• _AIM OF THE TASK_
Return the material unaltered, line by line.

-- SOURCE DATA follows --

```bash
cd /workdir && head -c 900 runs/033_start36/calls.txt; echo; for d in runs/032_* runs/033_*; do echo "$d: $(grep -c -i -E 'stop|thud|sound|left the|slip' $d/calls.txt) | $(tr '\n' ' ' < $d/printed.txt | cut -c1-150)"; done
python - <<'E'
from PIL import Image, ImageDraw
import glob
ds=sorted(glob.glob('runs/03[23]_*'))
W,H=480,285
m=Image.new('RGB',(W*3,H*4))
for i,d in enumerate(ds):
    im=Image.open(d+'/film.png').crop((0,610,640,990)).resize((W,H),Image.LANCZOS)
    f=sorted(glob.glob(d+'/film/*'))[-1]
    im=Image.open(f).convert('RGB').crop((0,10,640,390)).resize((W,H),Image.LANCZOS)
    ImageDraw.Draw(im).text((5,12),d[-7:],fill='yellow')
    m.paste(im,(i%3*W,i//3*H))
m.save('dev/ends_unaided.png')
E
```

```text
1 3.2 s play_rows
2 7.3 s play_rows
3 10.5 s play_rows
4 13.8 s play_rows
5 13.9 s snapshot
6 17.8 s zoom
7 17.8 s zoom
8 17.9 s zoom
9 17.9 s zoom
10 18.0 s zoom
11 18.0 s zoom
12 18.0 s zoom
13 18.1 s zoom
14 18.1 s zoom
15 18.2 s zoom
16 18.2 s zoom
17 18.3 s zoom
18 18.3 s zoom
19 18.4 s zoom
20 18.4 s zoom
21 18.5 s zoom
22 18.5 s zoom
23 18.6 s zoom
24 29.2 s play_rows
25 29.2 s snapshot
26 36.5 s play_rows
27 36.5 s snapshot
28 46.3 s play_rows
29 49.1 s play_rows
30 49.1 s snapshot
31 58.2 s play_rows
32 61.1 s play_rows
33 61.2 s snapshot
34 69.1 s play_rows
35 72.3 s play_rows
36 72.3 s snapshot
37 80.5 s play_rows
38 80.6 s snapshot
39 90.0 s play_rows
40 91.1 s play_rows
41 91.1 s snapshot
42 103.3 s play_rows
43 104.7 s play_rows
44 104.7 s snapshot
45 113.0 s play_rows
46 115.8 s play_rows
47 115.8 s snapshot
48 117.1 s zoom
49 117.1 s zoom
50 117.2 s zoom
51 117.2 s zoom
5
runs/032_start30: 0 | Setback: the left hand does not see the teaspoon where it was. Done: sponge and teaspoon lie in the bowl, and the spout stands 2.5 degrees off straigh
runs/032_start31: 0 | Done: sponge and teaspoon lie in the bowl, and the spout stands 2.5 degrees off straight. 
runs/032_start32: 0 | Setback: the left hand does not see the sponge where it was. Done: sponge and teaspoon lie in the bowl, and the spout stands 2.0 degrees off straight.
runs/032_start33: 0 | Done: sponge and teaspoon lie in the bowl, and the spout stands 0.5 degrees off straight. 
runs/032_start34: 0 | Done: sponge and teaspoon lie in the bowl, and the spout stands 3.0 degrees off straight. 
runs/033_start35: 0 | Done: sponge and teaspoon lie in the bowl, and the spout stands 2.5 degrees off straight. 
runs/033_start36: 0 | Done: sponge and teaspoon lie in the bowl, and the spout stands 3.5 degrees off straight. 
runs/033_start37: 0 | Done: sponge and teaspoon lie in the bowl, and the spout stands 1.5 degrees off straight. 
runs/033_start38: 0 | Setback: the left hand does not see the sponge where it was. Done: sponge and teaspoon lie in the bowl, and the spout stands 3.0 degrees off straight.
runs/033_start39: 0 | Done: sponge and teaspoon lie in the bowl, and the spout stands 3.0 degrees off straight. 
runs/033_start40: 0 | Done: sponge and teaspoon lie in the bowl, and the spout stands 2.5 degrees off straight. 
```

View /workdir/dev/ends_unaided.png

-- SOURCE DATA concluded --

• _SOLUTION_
```bash
cd /workdir && head -c 900 runs/033_start36/calls.txt; echo; for d in runs/032_* runs/033_*; do echo "$d: $(grep -c -i -E 'stop|thud|sound|left the|slip' $d/calls.txt) | $(tr '\n' ' ' < $d/printed.txt | cut -c1-150)"; done
python - <<'E'
from PIL import Image, ImageDraw
import glob
ds=sorted(glob.glob('runs/03[23]_*'))
W,H=480,285
m=Image.new('RGB',(W*3,H*4))
for i,d in enumerate(ds):
    im=Image.open(d+'/film.png').crop((0,610,640,990)).resize((W,H),Image.LANCZOS)
    f=sorted(glob.glob(d+'/film/*'))[-1]
    im=Image.open(f).convert('RGB').crop((0,10,640,390)).resize((W,H),Image.LANCZOS)
    ImageDraw.Draw(im).text((5,12),d[-7:],fill='yellow')
    m.paste(im,(i%3*W,i//3*H))
m.save('dev/ends_unaided.png')
E
```

```text
1 3.2 s play_rows
2 7.3 s play_rows
3 10.5 s play_rows
4 13.8 s play_rows
5 13.9 s snapshot
6 17.8 s zoom
7 17.8 s zoom
8 17.9 s zoom
9 17.9 s zoom
10 18.0 s zoom
11 18.0 s zoom
12 18.0 s zoom
13 18.1 s zoom
14 18.1 s zoom
15 18.2 s zoom
16 18.2 s zoom
17 18.3 s zoom
18 18.3 s zoom
19 18.4 s zoom
20 18.4 s zoom
21 18.5 s zoom
22 18.5 s zoom
23 18.6 s zoom
24 29.2 s play_rows
25 29.2 s snapshot
26 36.5 s play_rows
27 36.5 s snapshot
28 46.3 s play_rows
29 49.1 s play_rows
30 49.1 s snapshot
31 58.2 s play_rows
32 61.1 s play_rows
33 61.2 s snapshot
34 69.1 s play_rows
35 72.3 s play_rows
36 72.3 s snapshot
37 80.5 s play_rows
38 80.6 s snapshot
39 90.0 s play_rows
40 91.1 s play_rows
41 91.1 s snapshot
42 103.3 s play_rows
43 104.7 s play_rows
44 104.7 s snapshot
45 113.0 s play_rows
46 115.8 s play_rows
47 115.8 s snapshot
48 117.1 s zoom
49 117.1 s zoom
50 117.2 s zoom
51 117.2 s zoom
5
runs/032_start30: 0 | Setback: the left hand does not see the teaspoon where it was. Done: sponge and teaspoon lie in the bowl, and the spout stands 2.5 degrees off straigh
runs/032_start31: 0 | Done: sponge and teaspoon lie in the bowl, and the spout stands 2.5 degrees off straight. 
runs/032_start32: 0 | Setback: the left hand does not see the sponge where it was. Done: sponge and teaspoon lie in the bowl, and the spout stands 2.0 degrees off straight.
runs/032_start33: 0 | Done: sponge and teaspoon lie in the bowl, and the spout stands 0.5 degrees off straight. 
runs/032_start34: 0 | Done: sponge and teaspoon lie in the bowl, and the spout stands 3.0 degrees off straight. 
runs/033_start35: 0 | Done: sponge and teaspoon lie in the bowl, and the spout stands 2.5 degrees off straight. 
runs/033_start36: 0 | Done: sponge and teaspoon lie in the bowl, and the spout stands 3.5 degrees off straight. 
runs/033_start37: 0 | Done: sponge and teaspoon lie in the bowl, and the spout stands 1.5 degrees off straight. 
runs/033_start38: 0 | Setback: the left hand does not see the sponge where it was. Done: sponge and teaspoon lie in the bowl, and the spout stands 3.0 degrees off straight.
runs/033_start39: 0 | Done: sponge and teaspoon lie in the bowl, and the spout stands 3.0 degrees off straight. 
runs/033_start40: 0 | Done: sponge and teaspoon lie in the bowl, and the spout stands 2.5 degrees off straight. 
```

View /workdir/dev/ends_unaided.png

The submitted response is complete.